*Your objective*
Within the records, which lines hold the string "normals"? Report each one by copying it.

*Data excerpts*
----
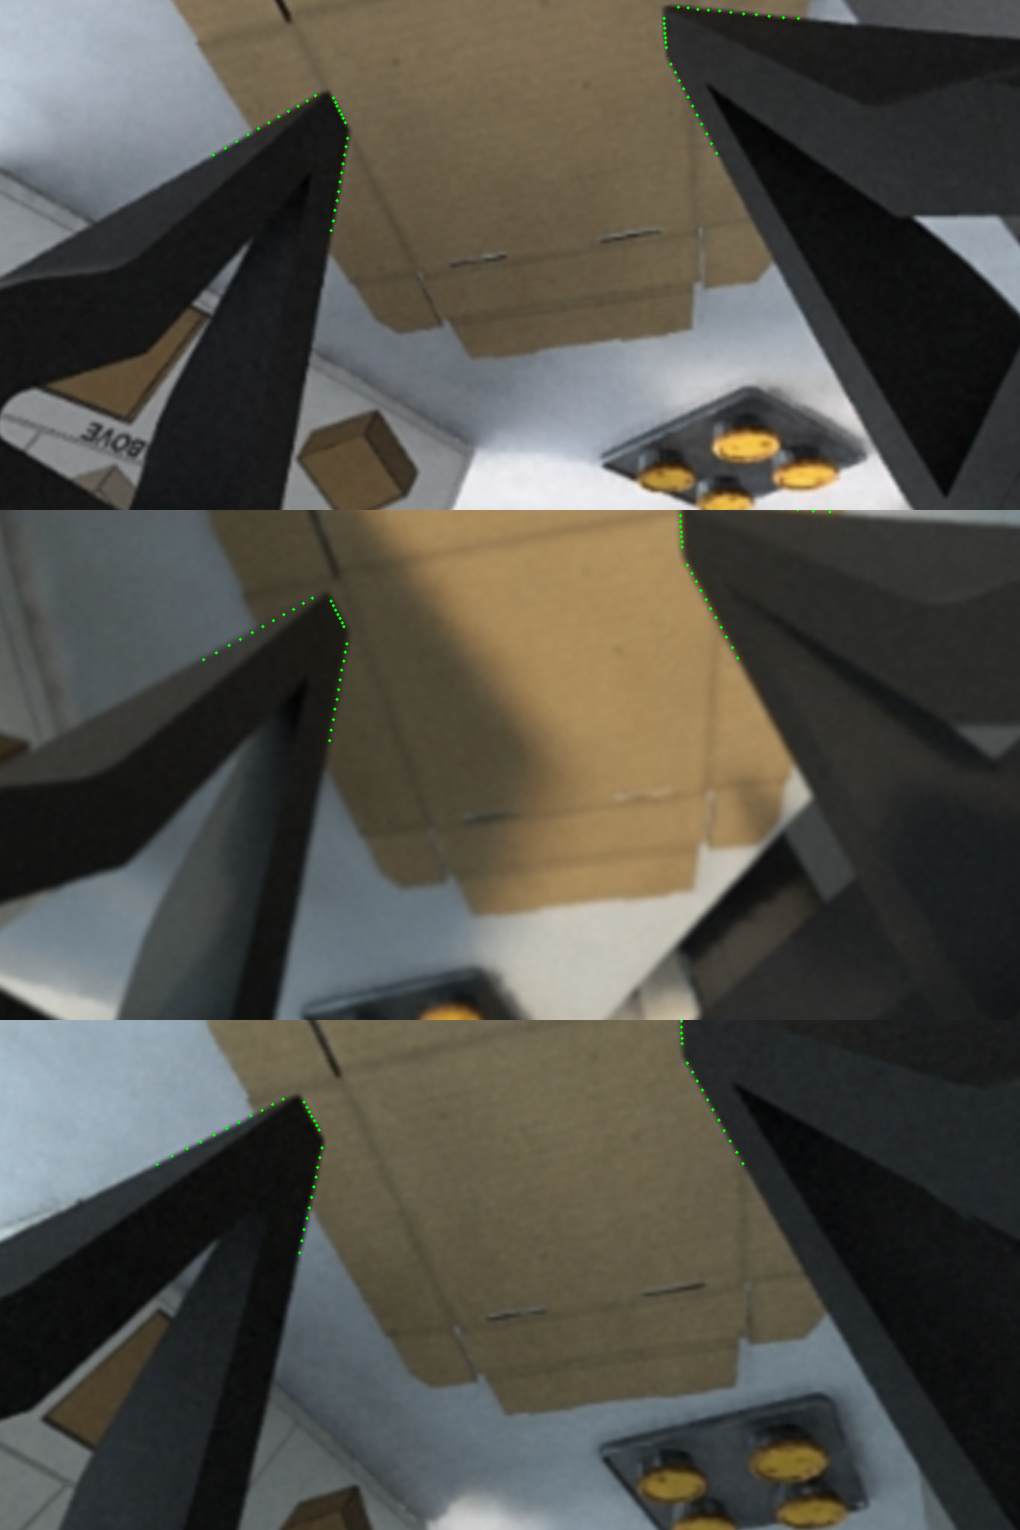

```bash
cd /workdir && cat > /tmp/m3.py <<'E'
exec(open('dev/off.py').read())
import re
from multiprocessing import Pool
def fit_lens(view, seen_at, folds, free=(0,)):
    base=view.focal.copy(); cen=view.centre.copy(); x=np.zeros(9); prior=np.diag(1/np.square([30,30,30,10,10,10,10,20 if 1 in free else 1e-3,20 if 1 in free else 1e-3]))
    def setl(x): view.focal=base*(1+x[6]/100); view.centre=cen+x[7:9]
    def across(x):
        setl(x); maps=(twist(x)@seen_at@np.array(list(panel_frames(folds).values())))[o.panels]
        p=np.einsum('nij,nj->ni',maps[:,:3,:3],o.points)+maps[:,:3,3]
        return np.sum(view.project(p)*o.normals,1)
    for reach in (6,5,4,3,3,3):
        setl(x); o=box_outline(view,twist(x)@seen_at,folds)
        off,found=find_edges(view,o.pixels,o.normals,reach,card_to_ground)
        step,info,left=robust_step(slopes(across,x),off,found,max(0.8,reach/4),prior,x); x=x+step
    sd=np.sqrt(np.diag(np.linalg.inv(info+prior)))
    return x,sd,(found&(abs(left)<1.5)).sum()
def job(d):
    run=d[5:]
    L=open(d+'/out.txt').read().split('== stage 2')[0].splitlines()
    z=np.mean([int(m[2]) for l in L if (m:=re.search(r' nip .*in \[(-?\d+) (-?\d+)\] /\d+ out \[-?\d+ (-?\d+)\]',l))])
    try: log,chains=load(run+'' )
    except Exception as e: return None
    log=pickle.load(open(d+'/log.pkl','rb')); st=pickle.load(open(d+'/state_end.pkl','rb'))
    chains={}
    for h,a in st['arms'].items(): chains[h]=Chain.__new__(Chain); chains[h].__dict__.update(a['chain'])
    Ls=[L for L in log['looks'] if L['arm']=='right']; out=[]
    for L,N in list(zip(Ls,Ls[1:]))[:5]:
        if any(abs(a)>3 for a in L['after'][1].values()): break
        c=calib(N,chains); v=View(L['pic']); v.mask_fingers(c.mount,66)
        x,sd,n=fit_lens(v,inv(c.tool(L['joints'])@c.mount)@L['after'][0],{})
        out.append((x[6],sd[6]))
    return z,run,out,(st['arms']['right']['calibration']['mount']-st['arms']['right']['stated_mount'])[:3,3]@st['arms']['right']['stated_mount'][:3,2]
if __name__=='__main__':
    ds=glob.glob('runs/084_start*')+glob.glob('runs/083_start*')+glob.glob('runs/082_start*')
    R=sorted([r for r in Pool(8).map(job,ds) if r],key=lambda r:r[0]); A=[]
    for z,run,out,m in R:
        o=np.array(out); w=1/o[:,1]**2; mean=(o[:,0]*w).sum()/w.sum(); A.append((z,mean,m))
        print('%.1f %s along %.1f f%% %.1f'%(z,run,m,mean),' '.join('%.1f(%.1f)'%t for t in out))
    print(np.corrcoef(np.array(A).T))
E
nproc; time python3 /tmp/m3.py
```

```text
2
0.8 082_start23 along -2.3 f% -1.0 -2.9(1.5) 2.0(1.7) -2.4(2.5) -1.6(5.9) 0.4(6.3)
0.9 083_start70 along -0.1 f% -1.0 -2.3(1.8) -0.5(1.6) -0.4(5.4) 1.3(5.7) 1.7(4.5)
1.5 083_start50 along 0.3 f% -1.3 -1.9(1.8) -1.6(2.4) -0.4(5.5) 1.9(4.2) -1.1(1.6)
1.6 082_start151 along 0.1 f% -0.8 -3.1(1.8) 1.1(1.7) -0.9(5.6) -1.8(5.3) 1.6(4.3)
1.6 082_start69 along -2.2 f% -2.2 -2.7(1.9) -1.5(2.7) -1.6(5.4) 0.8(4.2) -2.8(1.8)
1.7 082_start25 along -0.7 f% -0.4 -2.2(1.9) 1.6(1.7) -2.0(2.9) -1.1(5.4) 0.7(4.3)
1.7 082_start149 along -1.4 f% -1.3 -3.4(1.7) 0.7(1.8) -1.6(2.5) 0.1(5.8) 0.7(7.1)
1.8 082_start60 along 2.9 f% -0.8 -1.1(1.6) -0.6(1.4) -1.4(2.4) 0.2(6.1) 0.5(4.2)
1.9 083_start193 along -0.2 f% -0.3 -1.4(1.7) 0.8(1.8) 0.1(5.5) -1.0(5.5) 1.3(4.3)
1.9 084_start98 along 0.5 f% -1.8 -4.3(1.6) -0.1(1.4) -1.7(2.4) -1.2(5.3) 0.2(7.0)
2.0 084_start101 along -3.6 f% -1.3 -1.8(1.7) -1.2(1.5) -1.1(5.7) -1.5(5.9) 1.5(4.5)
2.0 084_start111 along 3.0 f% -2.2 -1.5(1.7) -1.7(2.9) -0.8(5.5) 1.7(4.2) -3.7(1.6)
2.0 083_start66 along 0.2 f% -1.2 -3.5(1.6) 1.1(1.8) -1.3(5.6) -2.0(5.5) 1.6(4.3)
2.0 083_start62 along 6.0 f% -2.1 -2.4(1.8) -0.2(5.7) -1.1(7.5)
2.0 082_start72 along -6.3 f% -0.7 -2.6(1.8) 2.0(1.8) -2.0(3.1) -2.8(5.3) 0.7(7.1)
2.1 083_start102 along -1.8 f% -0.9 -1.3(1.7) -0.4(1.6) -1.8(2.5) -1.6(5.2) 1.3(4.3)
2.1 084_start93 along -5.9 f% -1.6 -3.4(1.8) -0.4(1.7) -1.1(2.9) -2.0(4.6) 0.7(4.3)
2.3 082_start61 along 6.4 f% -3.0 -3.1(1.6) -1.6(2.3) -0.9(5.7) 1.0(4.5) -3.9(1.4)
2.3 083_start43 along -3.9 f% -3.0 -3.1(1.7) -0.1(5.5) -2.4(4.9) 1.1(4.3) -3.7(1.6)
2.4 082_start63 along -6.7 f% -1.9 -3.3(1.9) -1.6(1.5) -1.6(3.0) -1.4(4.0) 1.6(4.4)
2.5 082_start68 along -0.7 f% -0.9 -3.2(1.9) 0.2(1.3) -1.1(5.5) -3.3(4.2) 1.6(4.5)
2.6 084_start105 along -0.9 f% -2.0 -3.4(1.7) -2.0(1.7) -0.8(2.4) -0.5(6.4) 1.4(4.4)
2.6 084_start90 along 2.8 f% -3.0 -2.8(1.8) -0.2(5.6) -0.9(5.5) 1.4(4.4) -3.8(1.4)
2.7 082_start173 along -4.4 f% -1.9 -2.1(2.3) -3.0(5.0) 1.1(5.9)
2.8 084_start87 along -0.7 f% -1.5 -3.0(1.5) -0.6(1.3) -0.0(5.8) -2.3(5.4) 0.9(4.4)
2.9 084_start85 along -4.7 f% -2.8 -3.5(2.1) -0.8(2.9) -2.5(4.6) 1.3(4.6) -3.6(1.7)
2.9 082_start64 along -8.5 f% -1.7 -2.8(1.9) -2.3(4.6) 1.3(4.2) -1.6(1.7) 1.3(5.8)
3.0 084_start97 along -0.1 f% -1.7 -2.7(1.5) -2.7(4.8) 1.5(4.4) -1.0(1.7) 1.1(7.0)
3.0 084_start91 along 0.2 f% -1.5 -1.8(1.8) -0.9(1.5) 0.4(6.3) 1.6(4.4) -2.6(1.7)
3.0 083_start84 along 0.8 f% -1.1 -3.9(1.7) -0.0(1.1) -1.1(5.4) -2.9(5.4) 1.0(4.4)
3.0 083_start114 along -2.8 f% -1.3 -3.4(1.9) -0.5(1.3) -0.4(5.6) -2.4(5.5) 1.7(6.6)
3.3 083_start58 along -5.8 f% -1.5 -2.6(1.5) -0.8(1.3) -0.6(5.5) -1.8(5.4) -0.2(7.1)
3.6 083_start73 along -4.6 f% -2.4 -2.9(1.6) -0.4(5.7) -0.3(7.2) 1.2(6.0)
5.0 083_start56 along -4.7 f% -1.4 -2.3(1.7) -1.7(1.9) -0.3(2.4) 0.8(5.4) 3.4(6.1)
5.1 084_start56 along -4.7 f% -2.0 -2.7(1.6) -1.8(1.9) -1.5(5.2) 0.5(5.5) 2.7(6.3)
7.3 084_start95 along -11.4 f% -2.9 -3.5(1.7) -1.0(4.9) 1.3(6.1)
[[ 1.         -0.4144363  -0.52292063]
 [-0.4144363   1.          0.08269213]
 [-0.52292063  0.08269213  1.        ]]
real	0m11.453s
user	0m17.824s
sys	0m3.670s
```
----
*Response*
        return np.sum(view.project(p)*o.normals,1)
        off,found=find_edges(view,o.pixels,o.normals,reach,card_to_ground)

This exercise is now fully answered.